Heh, to be as clear as possible, there were 4 questions in the OP and several 
follow-up questions, summarized below.  I think the additional ideas on 
computation were (mostly) addressing the follow-up questions, particularly the 
_exploration_ of the idea that not all inference is computational.  But those 
additional ideas also address the OP question #2 to some extent.  We have 1 
answer to OP #1 from Dave.

On 07/02/2016 08:30 AM, Nick Thompson wrote:> Dear Friammers,
> 1.       Has anybody read this book?
> 2.       Do you understand it?
> 3.       WTF is an Accept State?
> 4.       And why is it called an “Accept State?”

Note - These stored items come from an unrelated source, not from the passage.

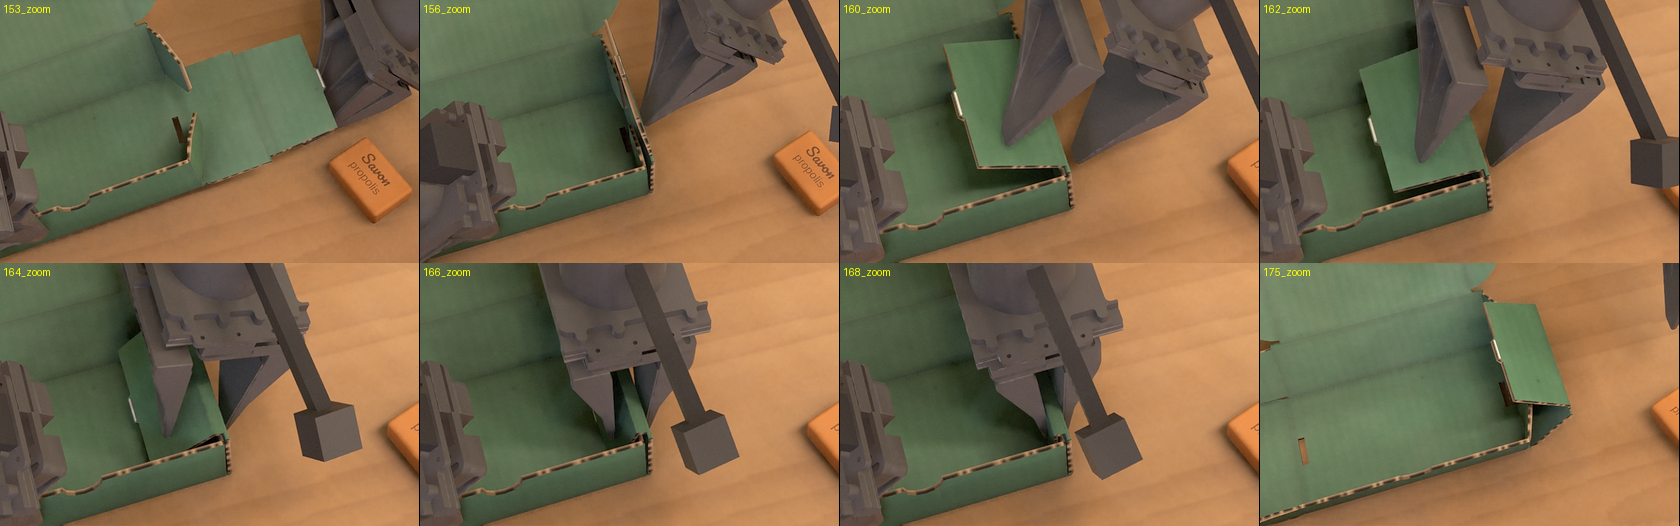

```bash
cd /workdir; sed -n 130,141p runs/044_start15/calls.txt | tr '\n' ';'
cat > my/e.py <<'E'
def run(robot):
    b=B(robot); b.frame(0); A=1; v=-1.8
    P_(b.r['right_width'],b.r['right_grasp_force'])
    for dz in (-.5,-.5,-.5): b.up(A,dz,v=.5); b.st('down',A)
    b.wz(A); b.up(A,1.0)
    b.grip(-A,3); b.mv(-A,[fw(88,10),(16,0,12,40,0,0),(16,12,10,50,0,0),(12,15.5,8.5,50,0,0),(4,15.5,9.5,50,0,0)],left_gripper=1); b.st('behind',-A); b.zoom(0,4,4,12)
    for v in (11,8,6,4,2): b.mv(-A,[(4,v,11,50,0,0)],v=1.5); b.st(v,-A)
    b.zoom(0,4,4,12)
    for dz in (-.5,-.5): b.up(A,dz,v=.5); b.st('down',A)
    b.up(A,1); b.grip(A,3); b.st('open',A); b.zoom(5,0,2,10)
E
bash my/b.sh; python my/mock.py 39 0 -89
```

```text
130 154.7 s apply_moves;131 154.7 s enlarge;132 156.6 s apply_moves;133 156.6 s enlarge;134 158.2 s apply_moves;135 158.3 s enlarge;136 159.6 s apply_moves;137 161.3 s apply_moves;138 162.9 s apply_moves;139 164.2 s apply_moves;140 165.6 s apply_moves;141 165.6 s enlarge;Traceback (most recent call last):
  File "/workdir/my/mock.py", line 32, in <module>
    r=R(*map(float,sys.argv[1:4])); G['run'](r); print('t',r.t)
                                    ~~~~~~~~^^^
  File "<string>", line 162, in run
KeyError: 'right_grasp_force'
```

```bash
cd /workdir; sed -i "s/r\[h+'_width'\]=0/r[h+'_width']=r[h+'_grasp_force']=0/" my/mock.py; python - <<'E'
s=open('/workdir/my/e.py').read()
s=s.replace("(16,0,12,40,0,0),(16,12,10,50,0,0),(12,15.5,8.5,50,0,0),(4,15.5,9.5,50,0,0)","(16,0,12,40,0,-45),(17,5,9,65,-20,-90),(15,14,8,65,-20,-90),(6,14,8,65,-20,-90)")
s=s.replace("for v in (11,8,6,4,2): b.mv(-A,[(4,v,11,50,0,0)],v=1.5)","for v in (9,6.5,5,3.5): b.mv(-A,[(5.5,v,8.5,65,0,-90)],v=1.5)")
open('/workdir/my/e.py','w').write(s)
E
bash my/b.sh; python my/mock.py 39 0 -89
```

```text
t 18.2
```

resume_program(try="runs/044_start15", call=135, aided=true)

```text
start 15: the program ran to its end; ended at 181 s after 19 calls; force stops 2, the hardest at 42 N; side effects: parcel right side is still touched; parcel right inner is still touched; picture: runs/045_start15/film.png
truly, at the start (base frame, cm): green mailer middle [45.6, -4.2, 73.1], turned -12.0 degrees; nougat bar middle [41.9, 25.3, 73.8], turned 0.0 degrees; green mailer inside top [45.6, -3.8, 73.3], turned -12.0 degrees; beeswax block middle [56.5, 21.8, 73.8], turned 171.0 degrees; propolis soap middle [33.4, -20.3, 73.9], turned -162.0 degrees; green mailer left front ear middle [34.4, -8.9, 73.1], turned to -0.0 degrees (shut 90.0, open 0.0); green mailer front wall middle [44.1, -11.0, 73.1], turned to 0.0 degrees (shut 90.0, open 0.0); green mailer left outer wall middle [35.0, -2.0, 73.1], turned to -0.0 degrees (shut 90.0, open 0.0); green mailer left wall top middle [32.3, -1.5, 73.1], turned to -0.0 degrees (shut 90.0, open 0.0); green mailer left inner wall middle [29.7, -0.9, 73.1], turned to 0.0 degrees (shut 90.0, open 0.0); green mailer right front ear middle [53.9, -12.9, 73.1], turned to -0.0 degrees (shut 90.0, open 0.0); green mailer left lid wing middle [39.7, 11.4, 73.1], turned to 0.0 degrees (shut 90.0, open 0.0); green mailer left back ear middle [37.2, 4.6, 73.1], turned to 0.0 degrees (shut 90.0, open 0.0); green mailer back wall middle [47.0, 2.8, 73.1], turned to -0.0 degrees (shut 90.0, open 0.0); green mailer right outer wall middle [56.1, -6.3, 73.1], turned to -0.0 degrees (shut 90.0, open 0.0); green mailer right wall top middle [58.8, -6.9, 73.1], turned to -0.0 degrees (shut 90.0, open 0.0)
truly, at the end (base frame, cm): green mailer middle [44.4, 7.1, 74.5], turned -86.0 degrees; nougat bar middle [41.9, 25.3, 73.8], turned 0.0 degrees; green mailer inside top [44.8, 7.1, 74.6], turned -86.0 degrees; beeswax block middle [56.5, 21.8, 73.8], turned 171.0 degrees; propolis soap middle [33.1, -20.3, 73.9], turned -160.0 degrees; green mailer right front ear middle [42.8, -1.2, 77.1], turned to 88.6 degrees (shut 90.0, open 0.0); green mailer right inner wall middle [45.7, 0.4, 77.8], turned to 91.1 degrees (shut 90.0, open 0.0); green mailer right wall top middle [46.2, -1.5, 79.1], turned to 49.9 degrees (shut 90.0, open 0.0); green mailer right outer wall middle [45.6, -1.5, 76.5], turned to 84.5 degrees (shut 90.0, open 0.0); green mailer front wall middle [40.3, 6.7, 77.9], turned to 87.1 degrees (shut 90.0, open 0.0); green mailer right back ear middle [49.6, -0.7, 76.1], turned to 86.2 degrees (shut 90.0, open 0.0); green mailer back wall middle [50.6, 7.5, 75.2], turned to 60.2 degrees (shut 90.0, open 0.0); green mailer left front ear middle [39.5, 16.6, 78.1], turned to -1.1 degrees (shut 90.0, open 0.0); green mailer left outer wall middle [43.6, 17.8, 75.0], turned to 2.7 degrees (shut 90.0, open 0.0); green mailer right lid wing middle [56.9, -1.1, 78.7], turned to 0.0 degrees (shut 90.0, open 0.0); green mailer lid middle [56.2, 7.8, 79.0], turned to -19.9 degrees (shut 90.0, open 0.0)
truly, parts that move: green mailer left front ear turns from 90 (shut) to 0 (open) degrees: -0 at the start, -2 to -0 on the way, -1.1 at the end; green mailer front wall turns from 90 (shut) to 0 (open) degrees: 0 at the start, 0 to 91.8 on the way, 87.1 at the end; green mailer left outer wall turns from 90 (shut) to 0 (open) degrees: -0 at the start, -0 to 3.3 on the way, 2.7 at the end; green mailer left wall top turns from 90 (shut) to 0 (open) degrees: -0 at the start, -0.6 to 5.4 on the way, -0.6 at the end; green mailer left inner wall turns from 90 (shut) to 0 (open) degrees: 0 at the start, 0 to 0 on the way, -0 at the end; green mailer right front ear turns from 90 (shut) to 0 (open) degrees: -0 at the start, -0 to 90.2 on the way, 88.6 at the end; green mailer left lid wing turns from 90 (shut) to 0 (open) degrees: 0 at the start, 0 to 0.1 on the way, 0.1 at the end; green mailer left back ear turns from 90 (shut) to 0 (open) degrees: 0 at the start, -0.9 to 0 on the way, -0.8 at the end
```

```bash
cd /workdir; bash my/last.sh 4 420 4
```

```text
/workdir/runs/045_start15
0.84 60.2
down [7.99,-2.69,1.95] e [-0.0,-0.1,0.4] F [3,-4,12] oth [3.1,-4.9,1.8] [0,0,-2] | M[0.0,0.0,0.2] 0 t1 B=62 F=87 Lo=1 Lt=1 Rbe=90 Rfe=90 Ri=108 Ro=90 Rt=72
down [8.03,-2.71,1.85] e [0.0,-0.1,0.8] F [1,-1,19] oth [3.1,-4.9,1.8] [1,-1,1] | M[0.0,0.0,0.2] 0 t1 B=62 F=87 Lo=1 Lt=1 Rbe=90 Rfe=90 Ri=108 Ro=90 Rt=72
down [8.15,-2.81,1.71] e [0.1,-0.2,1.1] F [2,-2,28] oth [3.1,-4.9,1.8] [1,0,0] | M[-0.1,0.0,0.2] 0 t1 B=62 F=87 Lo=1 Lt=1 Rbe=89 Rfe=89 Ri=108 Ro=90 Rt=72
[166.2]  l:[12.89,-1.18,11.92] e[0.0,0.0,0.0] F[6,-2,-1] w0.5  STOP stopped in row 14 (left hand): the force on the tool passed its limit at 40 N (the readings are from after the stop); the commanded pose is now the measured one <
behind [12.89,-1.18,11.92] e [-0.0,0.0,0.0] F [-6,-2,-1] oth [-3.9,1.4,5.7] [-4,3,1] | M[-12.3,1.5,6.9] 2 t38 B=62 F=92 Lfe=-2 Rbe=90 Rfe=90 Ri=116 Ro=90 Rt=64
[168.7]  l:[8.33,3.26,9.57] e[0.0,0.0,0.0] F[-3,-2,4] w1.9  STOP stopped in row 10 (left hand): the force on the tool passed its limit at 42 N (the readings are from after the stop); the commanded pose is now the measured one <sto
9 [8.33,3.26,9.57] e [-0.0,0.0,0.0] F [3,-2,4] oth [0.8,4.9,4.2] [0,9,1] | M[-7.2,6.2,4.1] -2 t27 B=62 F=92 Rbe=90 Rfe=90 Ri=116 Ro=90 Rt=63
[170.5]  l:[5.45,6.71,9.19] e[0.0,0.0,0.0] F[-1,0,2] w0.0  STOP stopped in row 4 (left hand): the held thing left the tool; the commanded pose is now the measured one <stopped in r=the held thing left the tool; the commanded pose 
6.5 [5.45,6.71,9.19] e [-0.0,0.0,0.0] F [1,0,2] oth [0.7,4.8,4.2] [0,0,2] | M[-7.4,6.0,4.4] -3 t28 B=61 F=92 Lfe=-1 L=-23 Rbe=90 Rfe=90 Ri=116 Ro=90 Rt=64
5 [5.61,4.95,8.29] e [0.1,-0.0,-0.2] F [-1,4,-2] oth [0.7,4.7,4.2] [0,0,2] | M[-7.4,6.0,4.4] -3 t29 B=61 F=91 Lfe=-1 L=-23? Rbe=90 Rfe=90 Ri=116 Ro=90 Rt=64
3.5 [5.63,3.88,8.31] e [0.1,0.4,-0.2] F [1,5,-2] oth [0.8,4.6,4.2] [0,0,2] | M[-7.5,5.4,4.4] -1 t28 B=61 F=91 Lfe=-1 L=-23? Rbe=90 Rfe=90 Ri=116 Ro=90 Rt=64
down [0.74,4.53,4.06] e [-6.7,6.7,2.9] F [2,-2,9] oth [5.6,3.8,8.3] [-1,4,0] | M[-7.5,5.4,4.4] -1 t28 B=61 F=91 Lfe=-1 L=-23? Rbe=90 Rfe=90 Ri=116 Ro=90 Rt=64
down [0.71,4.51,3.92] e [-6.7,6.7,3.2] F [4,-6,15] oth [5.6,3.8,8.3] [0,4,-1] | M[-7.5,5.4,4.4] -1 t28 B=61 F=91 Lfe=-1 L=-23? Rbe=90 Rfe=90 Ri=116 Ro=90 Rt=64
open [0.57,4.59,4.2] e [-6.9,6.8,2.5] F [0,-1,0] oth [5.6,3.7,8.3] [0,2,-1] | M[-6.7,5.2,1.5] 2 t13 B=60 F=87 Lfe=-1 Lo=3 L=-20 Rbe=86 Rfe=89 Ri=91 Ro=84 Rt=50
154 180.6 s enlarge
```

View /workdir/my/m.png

On 07/05/2016 06:25 PM, Nick Thompson wrote:
> If one has to use an “artificial” stop rule such as “quit when you get to the 
> tenth decimal point”, is such a problem deemed “computable” or 
> “non-computable”?  Can one “compute” the square root of two? 

On 07/06/2016 11:33 AM, Nick Thompson wrote:> Thanks, Glen,
> I assume that the following is NOT a program in your sense.
> ;;Compute the sum of 2 and 2;;.
> Begin
> Ask Dad, "Dad, what is the sum of 2 and 2?
> Dad says, "Four"
> Four
> End.  
> It is, however, an algorithm, right? 

On 07/06/2016 12:05 PM, Nick Thompson wrote:
> I guess what I was fishing for is some sort of exploration of the idea that 
> not all procedures for arriving at answers are computations.   

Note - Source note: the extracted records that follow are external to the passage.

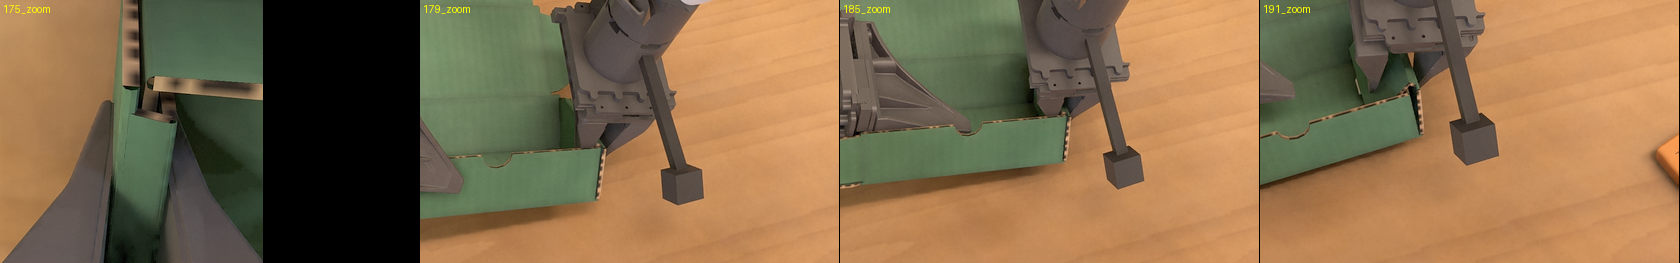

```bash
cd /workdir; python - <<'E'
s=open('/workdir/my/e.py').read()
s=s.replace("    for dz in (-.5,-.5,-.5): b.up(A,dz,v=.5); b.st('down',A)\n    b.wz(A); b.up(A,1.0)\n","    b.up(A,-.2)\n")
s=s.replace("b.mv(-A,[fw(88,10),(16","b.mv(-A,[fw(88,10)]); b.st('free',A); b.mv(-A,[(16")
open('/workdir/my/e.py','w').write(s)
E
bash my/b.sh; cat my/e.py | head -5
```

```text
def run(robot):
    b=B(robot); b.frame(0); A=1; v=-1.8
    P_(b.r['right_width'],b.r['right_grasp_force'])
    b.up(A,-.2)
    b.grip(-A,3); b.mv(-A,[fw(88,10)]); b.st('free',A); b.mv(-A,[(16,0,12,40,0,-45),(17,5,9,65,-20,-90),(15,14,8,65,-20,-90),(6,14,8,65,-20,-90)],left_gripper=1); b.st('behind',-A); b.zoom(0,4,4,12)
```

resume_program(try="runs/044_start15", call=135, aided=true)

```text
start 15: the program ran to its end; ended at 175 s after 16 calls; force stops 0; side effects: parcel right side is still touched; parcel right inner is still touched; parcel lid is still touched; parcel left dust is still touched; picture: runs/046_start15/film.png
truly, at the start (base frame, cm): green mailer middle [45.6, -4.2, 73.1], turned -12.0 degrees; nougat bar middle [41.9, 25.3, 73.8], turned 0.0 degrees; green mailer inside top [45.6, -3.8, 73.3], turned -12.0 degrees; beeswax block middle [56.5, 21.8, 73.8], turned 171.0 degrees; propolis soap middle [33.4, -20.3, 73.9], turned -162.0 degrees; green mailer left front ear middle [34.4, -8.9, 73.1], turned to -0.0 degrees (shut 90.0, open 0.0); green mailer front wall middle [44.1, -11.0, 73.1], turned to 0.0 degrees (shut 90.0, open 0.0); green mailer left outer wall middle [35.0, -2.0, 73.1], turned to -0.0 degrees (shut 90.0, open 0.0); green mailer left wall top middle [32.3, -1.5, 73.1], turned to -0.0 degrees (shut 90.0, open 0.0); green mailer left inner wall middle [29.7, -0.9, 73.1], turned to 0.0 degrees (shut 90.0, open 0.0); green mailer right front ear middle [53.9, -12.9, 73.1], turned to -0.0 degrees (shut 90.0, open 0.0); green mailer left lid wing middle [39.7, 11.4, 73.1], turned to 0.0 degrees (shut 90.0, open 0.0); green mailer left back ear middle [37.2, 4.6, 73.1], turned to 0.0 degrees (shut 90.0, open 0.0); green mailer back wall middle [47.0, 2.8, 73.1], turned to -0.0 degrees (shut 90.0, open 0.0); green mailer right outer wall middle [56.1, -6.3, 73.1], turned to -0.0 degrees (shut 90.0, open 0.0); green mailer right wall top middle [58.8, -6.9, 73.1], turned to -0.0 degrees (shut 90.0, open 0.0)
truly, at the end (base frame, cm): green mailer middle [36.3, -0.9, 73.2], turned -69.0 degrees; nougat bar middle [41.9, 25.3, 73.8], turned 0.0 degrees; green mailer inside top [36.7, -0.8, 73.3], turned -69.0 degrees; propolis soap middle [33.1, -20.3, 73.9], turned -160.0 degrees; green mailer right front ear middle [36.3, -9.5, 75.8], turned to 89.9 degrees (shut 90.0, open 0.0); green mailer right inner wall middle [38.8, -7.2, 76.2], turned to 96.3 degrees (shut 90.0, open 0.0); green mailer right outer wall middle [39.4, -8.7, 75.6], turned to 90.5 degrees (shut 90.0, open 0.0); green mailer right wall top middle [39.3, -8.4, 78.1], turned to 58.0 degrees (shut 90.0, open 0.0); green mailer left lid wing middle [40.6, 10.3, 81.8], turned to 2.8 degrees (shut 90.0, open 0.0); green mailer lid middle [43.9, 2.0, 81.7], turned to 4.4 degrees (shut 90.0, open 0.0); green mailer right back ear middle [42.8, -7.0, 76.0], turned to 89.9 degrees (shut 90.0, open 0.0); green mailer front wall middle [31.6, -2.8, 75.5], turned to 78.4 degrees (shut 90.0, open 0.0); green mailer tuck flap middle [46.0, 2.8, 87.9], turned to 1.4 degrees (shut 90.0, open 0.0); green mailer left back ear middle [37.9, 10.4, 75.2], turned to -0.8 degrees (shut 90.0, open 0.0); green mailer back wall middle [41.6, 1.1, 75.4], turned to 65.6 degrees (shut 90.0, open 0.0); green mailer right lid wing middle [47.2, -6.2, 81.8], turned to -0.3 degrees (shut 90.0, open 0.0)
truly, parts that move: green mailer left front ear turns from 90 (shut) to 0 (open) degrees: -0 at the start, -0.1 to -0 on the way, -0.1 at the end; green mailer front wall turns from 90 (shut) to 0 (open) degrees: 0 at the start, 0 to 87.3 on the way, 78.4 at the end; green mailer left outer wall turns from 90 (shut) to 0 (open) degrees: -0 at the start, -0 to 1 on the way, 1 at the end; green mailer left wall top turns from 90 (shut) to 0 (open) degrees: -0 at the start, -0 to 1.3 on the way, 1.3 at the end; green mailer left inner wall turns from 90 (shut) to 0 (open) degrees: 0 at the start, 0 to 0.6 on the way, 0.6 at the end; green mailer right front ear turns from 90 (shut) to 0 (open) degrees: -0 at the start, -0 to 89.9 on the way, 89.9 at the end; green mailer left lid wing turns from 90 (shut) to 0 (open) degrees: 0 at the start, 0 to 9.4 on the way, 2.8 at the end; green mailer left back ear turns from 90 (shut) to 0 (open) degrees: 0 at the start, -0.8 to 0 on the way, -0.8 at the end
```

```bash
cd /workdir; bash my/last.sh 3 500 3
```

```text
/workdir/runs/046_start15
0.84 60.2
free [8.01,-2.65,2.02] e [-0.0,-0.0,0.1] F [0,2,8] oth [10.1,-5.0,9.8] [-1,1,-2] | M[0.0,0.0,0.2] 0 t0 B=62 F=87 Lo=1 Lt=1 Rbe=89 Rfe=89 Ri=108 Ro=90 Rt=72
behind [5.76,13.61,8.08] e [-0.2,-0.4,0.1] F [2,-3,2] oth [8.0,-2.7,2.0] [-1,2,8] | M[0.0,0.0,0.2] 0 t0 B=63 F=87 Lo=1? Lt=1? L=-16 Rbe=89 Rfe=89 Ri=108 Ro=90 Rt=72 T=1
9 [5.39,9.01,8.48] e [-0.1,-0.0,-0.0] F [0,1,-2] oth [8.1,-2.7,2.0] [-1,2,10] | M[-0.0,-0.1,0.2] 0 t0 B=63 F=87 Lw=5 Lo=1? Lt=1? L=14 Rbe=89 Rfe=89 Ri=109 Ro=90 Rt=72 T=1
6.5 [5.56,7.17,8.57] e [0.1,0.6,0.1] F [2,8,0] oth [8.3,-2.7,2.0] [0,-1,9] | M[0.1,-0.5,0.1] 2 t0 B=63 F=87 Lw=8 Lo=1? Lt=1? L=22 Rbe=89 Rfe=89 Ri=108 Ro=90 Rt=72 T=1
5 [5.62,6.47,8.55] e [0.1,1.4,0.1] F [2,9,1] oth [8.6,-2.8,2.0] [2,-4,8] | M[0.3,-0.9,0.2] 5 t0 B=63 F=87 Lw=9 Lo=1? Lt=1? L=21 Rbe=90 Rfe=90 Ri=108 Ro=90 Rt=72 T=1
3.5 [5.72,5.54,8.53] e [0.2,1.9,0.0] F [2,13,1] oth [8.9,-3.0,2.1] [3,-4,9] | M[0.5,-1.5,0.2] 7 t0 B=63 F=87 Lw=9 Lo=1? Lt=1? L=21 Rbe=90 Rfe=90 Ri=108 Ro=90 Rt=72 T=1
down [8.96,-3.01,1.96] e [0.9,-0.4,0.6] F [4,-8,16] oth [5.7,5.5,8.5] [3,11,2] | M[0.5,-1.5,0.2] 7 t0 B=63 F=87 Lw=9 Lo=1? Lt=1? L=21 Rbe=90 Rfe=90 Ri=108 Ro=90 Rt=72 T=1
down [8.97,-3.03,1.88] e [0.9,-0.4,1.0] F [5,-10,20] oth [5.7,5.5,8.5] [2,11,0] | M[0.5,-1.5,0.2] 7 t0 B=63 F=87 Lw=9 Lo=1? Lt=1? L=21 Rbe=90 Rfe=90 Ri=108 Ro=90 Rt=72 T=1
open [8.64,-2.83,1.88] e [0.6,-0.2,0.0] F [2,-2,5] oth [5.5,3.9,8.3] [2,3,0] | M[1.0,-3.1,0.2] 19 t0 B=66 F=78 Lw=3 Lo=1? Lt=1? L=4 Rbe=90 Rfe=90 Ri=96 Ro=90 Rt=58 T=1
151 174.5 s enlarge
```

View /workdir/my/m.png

On 07/07/2016 11:32 AM, Stephen Guerin wrote:
> Nick,
> 
> Owen asks:
>> has the OP (original post) been satisfied?  
> 
> Has the this email thread answered your original question what an Accept 
> state is? And why it is called an Accept state?
> 
> Are we in an accept or reject state. Or like many threads is this non-halting?

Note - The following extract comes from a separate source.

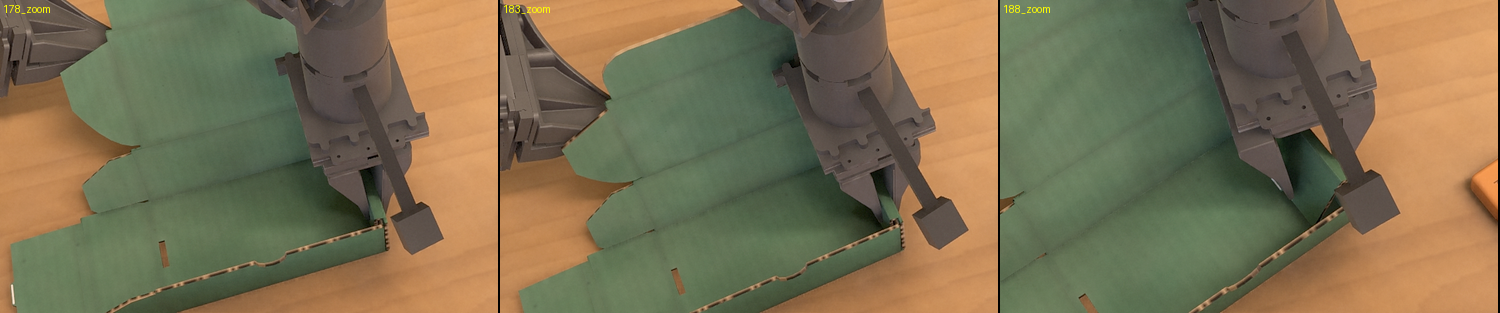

> On Thu, Jul 7, 2016 at 8:10 AM, Owen Densmore <o...@backspaces.net 
> <mailto:o...@backspaces.net>> wrote:
>> 
>>     Just to calibrate: has the OP been satisfied? 
>> 
>>     I *think* so, we discussed FSM's discussing their input string and their 
>> final state and whether that was the designated accept state.
>> 
>>     And tho a Turing Machine is more than a FSM, the vocabulary of states, 
>> input strings and so on should answer the OP.
>> 
>>     I'm not sure the additional ideas on computation were coherent enough to 
>> add to his interest, but then, knowing Nick, I could be wrong!
>> 
>>     Hope the book reading is progressing with success, given our help.